しばらくすると二階部分の窓が開いたんです。
今でも思い出すたび、鳥肌が立ちます。
人なんですけど、人でないような。
髪の毛の少し生えた、こんな例えどうかと
思いますけどセサミストリートに居そうでいなさそうな、とにかく気味が悪いんです。
スティーブン・スピルバーグ監督の
グーニーズって映画をご存じですか?
それに出て来る敵、
ロトニー・フラッテリーという人物のような。
いやな言い方ですけど、異形な顔をしてらして。
それがカメラと目が遭った後、
彼は片手で手を振って、部屋の中に消えたんです。
カメラの持つ手は震えていました。
何故なら階段を降りる音が聞こえたんです。
後ろを振り返り、カメラを持つ彼は
急ぎ足で歩いてきた方へと走り出します。
必死に走っているのか、
そのブレはかなりのものでした。
後ろをカメラが映すと、
先ほどの彼が追ってくるんです。
先ほどの顔、
笑顔のまま全力で駆け寄ってくるんです。
それと衝突したのかカメラが地面に落ちて
パソコンが落ちました。
その前に③という数字が出てましたね。
それ以降はそのサイトを検索しても
普通に表示されるようになりました。
本当に気になっていたので募集をかけてくださり
ありがとうございました。
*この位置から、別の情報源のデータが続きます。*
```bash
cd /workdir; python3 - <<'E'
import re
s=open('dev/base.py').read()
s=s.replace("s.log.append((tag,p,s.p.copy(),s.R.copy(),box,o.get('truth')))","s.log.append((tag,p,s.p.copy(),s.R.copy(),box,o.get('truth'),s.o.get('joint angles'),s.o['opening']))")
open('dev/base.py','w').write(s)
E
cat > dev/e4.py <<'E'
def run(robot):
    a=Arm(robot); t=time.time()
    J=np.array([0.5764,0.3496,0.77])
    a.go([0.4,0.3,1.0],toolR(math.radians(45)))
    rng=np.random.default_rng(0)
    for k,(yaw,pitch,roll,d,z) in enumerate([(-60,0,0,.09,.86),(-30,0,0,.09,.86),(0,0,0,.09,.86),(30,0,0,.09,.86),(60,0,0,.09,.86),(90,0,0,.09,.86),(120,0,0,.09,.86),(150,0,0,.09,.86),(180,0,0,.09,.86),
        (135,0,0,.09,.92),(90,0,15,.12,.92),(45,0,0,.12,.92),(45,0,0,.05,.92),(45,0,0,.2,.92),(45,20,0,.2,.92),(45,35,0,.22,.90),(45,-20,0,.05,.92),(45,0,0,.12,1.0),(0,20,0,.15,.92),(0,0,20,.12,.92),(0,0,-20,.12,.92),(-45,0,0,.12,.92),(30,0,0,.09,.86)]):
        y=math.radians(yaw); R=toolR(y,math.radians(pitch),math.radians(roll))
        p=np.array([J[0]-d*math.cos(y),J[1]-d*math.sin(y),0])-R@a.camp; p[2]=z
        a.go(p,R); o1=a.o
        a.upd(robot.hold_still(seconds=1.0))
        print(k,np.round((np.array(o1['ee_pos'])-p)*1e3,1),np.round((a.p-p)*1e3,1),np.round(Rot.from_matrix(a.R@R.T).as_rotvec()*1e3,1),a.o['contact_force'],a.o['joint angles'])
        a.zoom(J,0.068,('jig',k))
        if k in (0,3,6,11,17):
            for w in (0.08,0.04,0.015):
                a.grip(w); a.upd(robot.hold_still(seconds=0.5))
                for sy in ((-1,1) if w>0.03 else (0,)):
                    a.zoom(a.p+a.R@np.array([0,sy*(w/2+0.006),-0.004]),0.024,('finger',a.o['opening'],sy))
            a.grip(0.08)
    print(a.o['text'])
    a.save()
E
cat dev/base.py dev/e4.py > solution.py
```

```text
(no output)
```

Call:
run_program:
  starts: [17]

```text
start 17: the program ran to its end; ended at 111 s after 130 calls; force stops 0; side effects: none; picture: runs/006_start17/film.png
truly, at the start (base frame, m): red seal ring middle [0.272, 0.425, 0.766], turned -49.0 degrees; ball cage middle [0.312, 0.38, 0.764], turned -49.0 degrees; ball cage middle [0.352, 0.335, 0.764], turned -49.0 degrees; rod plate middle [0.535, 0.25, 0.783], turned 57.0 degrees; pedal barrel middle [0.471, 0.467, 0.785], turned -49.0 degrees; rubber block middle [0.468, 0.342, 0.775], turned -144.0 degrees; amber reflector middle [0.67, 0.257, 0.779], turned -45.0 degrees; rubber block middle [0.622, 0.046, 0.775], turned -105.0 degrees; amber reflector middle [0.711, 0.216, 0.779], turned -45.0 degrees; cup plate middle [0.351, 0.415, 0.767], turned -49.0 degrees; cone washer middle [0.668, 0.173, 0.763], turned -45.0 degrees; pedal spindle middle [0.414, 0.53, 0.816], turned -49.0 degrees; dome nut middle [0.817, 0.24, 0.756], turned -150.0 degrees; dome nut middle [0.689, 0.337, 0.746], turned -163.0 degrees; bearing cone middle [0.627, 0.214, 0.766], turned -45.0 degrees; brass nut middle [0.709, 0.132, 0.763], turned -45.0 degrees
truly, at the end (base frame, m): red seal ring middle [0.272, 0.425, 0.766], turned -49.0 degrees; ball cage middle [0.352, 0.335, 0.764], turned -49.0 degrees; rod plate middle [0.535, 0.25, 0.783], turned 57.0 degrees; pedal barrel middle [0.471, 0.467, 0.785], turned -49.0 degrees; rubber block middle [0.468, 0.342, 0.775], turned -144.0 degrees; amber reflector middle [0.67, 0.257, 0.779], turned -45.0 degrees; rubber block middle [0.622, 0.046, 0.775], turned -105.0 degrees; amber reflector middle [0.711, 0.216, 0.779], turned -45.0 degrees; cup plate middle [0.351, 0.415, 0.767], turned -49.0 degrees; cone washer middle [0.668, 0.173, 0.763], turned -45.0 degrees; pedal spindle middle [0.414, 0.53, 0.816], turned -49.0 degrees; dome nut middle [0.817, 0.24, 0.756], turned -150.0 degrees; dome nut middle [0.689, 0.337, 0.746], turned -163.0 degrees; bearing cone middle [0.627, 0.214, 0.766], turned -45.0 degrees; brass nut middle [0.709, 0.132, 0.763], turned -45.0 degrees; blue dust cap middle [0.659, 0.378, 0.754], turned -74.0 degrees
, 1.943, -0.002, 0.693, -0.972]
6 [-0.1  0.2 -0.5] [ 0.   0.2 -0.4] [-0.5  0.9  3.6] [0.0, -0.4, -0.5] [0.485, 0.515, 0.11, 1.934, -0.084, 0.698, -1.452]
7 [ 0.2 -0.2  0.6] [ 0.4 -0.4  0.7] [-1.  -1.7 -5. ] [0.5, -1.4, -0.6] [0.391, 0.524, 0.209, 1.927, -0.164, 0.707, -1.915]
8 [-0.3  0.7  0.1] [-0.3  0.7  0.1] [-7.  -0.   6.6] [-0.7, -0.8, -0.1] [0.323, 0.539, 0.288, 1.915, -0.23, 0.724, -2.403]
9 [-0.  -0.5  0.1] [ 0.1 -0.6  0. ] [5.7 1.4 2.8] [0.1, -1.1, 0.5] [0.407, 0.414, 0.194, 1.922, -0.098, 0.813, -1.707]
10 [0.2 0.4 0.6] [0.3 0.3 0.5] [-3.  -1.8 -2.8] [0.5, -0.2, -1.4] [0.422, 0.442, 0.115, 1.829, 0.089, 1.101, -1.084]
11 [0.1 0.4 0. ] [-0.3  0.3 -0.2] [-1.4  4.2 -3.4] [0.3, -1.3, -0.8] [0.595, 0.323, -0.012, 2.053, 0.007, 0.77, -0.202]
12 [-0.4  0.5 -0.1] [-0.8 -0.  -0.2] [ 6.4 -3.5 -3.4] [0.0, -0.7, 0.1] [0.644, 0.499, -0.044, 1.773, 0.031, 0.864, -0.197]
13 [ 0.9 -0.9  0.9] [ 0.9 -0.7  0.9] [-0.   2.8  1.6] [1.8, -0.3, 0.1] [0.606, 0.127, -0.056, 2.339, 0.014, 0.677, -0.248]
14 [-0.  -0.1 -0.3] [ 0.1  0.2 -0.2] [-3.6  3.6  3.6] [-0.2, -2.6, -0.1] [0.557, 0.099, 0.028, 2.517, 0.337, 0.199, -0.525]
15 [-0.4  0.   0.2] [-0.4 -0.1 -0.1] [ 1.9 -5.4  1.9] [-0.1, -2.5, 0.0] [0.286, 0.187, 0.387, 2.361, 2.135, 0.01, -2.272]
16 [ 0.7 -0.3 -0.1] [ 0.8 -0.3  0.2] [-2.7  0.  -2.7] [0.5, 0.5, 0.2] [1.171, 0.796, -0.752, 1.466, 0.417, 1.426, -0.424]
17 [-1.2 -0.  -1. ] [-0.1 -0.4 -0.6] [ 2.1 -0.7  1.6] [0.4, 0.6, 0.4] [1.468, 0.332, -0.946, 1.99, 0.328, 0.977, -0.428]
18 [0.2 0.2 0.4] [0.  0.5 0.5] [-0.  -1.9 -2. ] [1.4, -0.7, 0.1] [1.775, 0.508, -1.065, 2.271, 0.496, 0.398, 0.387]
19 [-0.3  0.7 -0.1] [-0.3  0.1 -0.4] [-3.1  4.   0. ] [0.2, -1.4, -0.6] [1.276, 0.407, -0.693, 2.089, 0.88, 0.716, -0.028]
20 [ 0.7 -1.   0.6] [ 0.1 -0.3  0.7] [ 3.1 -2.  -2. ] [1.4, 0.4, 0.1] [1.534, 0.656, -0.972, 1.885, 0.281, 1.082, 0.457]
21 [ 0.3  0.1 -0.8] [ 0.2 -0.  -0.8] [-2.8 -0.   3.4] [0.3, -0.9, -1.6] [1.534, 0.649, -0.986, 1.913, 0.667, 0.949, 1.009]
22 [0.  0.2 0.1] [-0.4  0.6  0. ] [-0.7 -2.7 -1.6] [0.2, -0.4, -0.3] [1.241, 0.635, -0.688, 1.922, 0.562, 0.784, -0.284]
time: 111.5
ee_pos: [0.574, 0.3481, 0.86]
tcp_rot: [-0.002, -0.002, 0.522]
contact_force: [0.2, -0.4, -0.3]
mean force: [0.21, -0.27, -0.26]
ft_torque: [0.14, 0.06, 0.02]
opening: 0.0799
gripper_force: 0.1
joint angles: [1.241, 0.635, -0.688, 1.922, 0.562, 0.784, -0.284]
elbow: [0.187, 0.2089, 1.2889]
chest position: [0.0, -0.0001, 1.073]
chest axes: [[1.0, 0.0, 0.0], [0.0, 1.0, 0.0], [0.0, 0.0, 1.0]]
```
無事に解決なされるよう、
陰ながら応援しています。動画の更新も楽しみです。
二件目の取材はこういったものだった。
「蛙さん、これも武蔵野市で起きたと思います?」
石神が言った。
「そうだな、アパート、古臭いアパートを探そうか」
編集長の猪塚がこちらへ来た。
「蛙くんたち、あれ反響よかったよ、続行ね」
なかなかない褒めの言葉であった。
「ありがとうございます」と会釈をする。
続くように石神も会釈をする。
「結構、集まったんだろ、体験談も」
「そうなんですよ」
「俺が選んでやる、俺いい目してんだぜ?」
言われるがままに彼はふたつ指をさした。
『赤い服の女』『迷走する女』の音源ファイルだ。
何を発端に反応したのか、
猪塚はパソコンに表示されたファイルに目を凝らす。
「聞いていいか?」
どうぞと声をかけ、音源ファイルをクリックした。
再び音源が流れ始めた。
猪塚の両耳に彼の声が流れ始める。聞き終えたのか、
ほう、と声を出した。
「出蔵荘だね」
これぞ、というように猪塚が言った。
「武蔵野ですか?」と石神は言う。
「そうそう。有名だよ。あそこ心霊スポットだもん」
猪塚は鼻をこすりながら言った。
「え、蛙くん知らないの?」
反応を見たようで怪訝そうに聞いてきた」
「知らないんですけど」
「石神君も?」
うん、と石神もうなずく。
「そうか、あれはね」
あれは?と頭で考える。
「よく死ぬ部屋だよ」
よく死ぬ部屋?と反復する。
「要は心理的瑕疵物件」
猪塚はパソコンで新しいタブを出し、
事故物件を掲載するサイトを開いた。
凡その住所を打ち込んだ。
その場所に浮かび上がったのが炎、
事故物件であることを示すものだった。
「ほらな、ここ。結構有名だけど」
と猪塚は指をさした。
そこにはこう記されていた。
東京都武蔵野市〇〇町四丁目 31-8 203号室
2023年8月3日
心理的瑕疵
掲載日 2024年8月10日
「心理的瑕疵って?」と石神が問う。
「そんなことも知らないのか」
と一瞥された彼はすいませんと頭を下げる。
「自殺や他殺だったり、孤独死が起きた物件のことだ。あとは暴力団構成員が近くに住んでいる場合とかだな」
最後の構成員のくだりは知らなかった。
「要するに、何かが出るってことだよ」
私はあることを思い出した。
「石神」はい、と彼は声を出す。
「彼、連絡とれるか?」
「あ、確かに。連絡とってみます」
その要項を確認したようで猪塚は言う。
「緊急連絡先か」彼は笑いながら言った。
「そうなんですよ、話が聞けない可能性があるので」
傍には石神が連絡を試みる。
「まあな、記事にもならん」
その言葉に嫌気がさした。
所詮、表上でしかない人なのかと蔑んだ。
「すぐに連絡はないと思うんですけど一応連絡は」
と石神が言う。いつの間に猪塚が姿を消していた。
石神とともに椅子に座った。隙間を埋めるようにその物件のことを調べようと思い、
検索窓に『出蔵荘』と打ち込んだ。
「出蔵荘ですか?」石神がそれに気づく。
「そうだ、何かがわかるかもしれないだろ?」
「そうですけど、あのなんでしたっけ、
セサミみたいなやつ」
それをかき消すようにあるサイトにアクセスした。
武蔵野市最恐心霊物件
出蔵荘 203号室まとめ
皆様こんにちは!!
心霊物件マニアのGOTOです!
ご無沙汰しておりました。
私はですね、
立て続けに仕事が重なりましてなかなか
更新することが出来なかったんですよ。
まあ、早速行ってみましょう!
今回は東京都武蔵野市にある『出蔵荘』です。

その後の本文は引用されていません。